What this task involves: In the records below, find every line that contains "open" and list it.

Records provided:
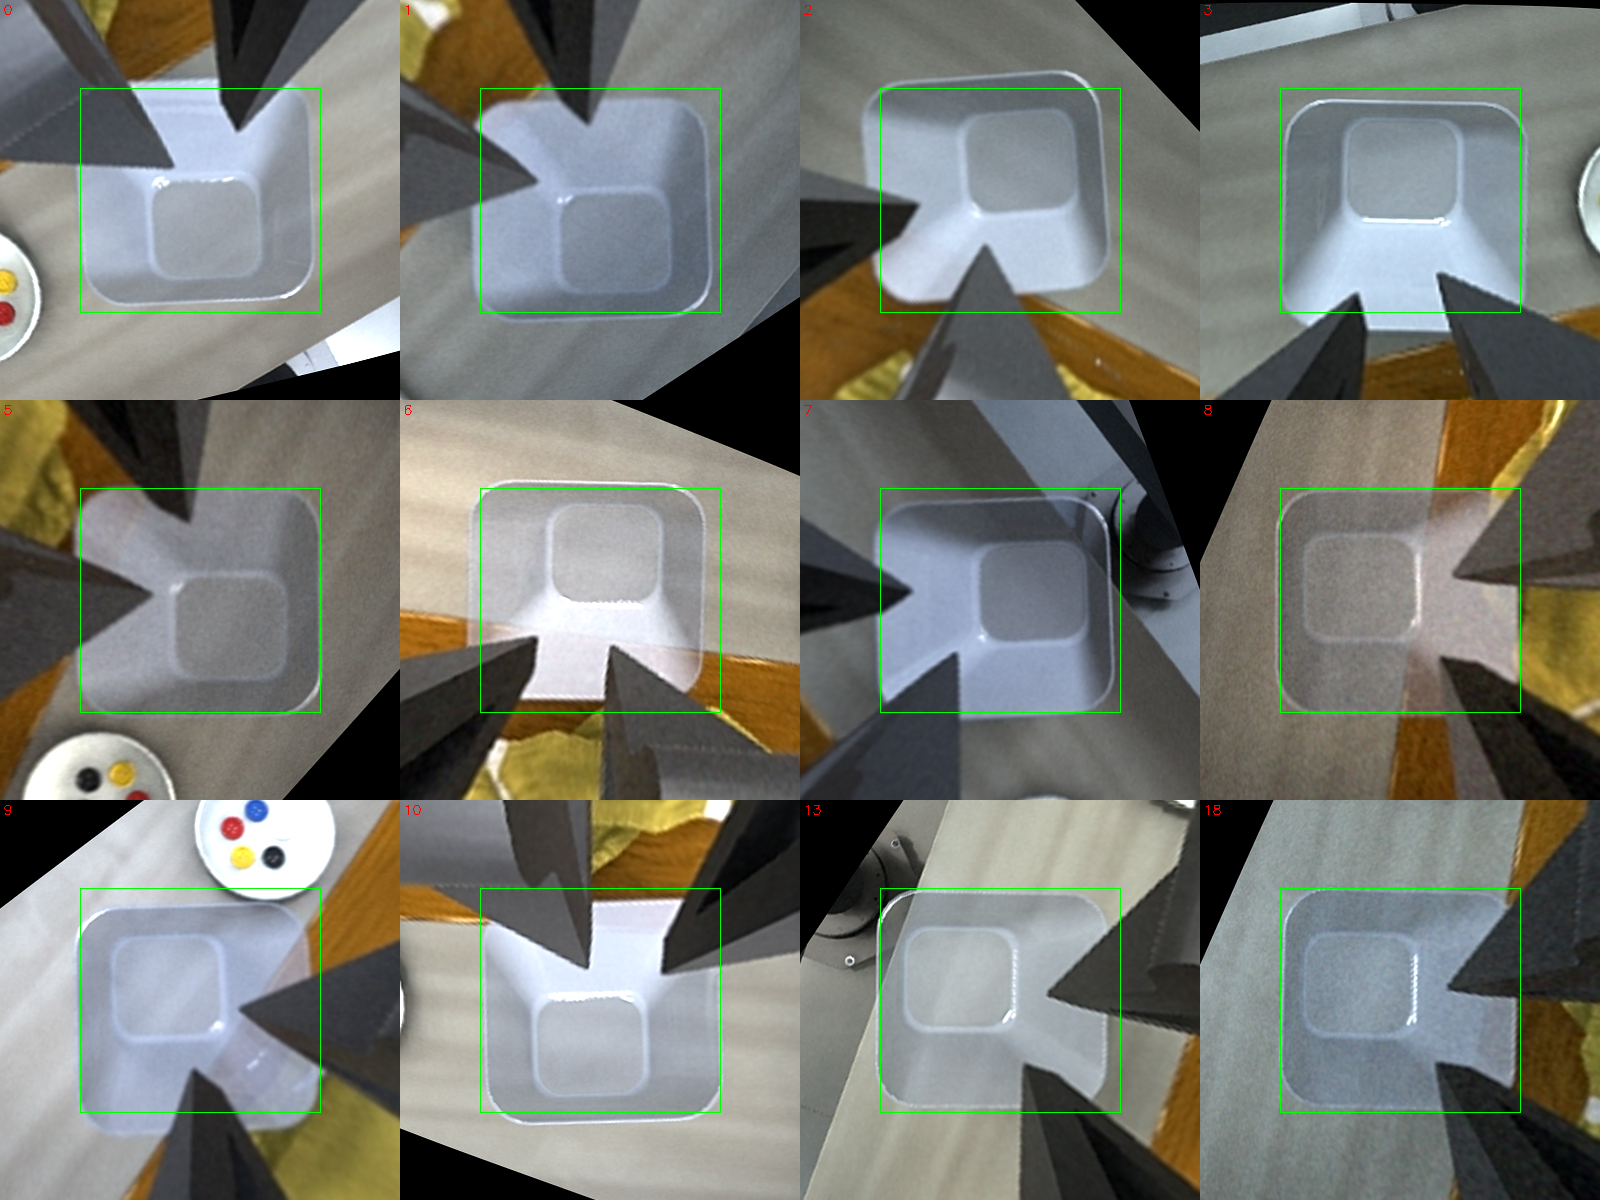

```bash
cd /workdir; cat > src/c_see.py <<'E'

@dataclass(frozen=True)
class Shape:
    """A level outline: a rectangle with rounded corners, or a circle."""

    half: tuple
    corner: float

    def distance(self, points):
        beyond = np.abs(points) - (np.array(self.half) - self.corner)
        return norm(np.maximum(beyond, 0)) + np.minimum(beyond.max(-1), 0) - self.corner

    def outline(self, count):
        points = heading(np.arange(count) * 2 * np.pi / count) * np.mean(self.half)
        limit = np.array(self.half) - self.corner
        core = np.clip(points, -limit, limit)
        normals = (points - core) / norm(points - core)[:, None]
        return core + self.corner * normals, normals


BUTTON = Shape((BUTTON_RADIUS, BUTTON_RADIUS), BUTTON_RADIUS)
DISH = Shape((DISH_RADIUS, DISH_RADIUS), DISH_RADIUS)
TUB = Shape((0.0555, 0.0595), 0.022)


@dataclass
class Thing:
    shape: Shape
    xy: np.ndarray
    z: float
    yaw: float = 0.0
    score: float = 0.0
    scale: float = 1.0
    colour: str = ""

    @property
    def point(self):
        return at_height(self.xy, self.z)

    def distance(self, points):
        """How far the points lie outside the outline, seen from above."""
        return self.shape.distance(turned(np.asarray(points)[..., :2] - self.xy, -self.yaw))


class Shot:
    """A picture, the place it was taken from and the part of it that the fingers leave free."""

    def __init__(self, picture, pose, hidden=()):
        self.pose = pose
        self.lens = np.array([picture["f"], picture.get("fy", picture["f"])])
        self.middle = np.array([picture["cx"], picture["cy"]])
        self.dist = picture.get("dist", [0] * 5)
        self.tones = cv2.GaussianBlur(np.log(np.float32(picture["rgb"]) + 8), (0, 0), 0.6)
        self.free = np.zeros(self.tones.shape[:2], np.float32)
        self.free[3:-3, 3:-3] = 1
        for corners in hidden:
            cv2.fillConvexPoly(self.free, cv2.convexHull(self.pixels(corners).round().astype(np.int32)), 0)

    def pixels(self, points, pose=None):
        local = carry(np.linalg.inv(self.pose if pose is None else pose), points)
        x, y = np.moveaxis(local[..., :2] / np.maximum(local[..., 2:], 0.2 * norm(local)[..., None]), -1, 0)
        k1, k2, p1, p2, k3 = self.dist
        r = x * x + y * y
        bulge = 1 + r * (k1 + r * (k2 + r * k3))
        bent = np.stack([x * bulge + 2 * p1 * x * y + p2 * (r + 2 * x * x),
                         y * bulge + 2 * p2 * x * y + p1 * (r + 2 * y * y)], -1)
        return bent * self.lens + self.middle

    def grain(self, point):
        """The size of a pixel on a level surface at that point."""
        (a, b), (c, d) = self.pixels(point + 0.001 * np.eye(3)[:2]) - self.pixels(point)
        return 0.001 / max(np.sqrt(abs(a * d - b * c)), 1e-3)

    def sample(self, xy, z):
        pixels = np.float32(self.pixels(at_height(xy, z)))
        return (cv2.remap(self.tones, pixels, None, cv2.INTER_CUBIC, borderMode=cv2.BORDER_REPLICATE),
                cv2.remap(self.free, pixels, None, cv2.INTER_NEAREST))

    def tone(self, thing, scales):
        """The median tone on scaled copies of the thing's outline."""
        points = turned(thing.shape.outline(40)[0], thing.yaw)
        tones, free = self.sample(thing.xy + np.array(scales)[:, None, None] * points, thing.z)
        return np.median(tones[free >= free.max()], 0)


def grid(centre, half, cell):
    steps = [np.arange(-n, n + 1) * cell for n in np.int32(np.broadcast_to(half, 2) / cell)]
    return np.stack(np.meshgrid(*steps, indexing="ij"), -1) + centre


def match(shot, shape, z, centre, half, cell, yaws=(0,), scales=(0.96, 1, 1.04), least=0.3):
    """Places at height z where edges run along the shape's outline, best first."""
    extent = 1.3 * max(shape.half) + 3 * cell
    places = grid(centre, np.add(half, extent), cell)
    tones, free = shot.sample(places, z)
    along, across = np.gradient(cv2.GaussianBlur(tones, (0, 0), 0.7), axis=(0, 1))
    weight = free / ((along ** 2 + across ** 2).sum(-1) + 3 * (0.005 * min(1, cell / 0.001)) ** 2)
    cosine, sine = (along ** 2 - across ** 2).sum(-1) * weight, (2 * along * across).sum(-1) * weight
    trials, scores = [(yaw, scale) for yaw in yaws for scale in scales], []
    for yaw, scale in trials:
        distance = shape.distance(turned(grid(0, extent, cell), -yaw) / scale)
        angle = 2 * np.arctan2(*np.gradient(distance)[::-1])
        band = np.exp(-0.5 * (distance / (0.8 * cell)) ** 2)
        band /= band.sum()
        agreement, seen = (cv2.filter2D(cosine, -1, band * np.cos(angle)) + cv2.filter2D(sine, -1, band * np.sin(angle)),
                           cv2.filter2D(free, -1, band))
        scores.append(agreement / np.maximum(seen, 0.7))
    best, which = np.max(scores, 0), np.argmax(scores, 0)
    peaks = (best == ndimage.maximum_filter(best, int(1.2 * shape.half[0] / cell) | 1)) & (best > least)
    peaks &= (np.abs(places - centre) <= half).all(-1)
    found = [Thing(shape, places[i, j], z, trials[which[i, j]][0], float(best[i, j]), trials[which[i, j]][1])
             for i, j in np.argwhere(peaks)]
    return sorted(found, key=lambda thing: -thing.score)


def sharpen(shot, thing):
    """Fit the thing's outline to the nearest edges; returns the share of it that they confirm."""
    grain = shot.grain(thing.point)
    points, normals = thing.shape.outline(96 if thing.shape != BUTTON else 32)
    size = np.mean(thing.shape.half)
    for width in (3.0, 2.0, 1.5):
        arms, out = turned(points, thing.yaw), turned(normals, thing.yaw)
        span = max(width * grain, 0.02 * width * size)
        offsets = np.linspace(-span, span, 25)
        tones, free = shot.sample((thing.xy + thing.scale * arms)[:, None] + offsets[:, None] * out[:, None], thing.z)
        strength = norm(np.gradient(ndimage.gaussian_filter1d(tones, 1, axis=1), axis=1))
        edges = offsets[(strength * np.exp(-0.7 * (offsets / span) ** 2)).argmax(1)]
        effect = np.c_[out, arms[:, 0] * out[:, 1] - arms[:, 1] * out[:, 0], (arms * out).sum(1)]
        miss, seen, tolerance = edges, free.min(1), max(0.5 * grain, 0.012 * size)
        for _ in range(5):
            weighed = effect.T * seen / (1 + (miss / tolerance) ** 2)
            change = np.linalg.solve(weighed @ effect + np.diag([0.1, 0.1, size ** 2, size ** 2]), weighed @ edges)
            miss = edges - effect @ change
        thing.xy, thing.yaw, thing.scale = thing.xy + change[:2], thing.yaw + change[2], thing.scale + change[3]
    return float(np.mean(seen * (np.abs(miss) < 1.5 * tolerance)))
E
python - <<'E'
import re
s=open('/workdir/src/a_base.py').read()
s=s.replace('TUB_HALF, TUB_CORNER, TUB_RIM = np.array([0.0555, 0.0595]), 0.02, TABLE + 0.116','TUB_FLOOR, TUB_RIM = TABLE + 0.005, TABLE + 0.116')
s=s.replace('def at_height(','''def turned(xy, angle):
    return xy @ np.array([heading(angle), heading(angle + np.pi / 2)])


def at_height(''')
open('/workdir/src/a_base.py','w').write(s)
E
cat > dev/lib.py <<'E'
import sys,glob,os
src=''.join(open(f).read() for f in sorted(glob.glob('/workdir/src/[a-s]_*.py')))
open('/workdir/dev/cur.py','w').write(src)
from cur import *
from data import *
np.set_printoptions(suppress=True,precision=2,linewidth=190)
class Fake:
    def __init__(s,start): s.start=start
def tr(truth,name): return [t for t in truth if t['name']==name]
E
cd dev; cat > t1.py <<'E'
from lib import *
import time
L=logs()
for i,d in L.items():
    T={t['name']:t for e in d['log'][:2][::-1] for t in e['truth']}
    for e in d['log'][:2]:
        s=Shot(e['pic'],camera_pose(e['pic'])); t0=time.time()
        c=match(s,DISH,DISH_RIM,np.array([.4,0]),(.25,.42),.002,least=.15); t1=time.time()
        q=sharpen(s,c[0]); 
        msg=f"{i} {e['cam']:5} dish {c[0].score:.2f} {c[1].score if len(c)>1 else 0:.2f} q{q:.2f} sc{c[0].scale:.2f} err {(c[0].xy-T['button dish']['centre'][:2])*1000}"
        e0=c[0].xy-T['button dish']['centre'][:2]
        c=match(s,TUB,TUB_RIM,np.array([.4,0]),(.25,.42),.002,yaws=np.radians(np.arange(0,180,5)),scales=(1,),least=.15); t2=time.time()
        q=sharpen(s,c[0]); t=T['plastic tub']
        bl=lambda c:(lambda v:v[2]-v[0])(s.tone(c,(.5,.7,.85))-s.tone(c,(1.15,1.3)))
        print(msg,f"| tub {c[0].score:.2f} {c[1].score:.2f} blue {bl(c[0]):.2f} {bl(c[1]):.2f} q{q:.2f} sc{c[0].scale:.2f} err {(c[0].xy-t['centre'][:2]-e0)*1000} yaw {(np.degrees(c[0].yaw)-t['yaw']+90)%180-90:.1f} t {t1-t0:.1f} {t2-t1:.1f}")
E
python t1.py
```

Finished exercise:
s=open('/workdir/src/a_base.py').read()
open('/workdir/src/a_base.py','w').write(s)
src=''.join(open(f).read() for f in sorted(glob.glob('/workdir/src/[a-s]_*.py')))
open('/workdir/dev/cur.py','w').write(src)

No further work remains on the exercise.